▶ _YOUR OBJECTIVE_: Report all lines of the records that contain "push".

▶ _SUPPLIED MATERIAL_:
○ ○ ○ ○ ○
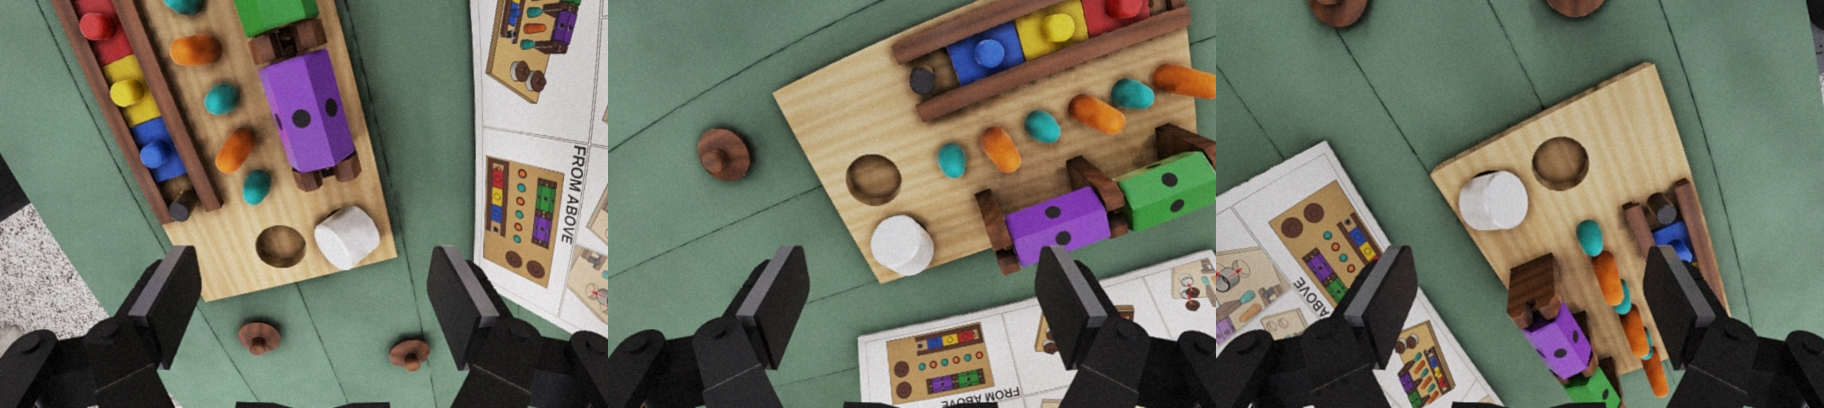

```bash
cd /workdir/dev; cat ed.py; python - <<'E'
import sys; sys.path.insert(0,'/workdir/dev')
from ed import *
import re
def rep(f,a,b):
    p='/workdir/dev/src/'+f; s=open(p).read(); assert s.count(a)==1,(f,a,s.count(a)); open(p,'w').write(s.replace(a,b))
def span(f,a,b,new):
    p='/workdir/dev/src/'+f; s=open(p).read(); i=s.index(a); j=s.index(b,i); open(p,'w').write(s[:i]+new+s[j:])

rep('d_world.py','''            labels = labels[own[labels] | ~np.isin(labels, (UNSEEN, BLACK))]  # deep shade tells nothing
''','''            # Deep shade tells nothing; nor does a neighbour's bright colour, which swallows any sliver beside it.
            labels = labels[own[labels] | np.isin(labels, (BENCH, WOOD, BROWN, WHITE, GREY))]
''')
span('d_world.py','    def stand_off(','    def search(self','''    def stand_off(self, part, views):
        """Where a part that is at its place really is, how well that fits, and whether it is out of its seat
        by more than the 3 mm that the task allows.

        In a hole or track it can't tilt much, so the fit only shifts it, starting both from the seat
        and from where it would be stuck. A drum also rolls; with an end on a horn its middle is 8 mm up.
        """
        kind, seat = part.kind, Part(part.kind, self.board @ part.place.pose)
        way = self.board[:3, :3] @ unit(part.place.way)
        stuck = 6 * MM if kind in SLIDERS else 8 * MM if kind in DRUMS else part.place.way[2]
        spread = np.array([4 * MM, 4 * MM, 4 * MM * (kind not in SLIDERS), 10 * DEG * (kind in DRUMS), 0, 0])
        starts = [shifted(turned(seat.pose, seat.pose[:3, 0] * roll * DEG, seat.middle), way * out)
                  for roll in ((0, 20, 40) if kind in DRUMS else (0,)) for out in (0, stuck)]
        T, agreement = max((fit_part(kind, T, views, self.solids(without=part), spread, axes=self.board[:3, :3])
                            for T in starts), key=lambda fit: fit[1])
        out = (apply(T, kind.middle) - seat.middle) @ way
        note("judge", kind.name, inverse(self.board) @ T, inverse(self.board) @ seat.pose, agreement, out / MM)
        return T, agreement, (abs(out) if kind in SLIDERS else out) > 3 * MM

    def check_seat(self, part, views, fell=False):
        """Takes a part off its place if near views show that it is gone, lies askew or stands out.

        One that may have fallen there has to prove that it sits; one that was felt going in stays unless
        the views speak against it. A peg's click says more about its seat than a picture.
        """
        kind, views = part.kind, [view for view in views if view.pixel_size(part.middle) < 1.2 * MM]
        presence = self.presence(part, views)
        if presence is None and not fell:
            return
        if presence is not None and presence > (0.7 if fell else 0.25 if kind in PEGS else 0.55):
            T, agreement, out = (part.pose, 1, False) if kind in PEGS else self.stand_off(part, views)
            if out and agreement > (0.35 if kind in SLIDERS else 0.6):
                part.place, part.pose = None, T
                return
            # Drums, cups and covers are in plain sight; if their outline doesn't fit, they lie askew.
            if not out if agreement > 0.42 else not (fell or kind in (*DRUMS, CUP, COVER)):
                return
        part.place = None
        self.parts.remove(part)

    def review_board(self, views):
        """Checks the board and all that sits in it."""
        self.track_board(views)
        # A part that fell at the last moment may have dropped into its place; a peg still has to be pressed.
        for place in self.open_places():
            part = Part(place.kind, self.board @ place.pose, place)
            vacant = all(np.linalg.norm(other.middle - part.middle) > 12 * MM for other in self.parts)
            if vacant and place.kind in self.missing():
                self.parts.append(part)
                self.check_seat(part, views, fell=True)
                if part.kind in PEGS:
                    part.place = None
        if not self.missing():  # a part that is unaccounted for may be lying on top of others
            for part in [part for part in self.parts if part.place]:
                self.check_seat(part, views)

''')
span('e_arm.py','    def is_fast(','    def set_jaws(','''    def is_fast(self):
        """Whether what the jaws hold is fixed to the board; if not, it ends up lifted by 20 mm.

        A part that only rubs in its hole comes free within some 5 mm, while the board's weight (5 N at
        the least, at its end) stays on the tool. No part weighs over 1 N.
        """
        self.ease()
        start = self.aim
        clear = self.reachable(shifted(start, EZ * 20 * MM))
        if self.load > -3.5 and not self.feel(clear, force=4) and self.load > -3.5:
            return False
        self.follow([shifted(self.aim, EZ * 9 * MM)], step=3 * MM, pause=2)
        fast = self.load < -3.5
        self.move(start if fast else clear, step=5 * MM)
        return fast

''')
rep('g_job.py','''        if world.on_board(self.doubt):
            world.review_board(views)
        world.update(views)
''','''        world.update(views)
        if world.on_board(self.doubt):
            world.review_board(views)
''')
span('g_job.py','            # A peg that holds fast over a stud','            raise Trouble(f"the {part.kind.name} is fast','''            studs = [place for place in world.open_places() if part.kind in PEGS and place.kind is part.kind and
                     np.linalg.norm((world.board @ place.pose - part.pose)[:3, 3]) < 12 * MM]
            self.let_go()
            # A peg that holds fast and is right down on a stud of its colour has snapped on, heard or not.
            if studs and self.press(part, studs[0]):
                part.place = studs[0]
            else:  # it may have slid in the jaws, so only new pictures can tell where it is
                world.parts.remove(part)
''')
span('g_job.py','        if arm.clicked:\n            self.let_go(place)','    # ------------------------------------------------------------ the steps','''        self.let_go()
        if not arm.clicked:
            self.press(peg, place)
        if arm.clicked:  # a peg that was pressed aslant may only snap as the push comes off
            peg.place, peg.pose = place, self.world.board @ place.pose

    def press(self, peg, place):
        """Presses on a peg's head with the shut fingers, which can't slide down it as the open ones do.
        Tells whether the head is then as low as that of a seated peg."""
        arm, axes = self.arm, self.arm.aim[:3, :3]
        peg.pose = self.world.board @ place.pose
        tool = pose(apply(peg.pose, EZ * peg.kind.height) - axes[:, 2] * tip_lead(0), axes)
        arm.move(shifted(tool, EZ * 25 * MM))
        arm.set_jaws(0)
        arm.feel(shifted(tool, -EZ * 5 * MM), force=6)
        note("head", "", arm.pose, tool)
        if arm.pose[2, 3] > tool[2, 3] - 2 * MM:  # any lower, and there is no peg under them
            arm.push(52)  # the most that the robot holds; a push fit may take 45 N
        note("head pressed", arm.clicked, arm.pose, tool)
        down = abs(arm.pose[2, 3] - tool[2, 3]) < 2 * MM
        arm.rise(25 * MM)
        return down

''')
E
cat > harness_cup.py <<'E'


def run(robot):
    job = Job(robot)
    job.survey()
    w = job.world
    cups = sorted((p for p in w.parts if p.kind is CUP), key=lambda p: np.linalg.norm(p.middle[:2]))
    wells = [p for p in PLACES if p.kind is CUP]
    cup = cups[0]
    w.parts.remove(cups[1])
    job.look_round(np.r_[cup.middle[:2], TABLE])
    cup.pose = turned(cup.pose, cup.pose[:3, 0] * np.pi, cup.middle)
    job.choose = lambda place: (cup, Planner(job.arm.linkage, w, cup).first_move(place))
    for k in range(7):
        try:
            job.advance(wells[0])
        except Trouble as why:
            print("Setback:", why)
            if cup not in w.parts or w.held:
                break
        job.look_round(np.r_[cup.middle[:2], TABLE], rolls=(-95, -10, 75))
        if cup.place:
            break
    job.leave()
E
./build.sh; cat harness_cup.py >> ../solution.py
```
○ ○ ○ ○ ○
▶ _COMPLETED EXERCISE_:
        if arm.clicked:  # a peg that was pressed aslant may only snap as the push comes off
            arm.push(52)  # the most that the robot holds; a push fit may take 45 N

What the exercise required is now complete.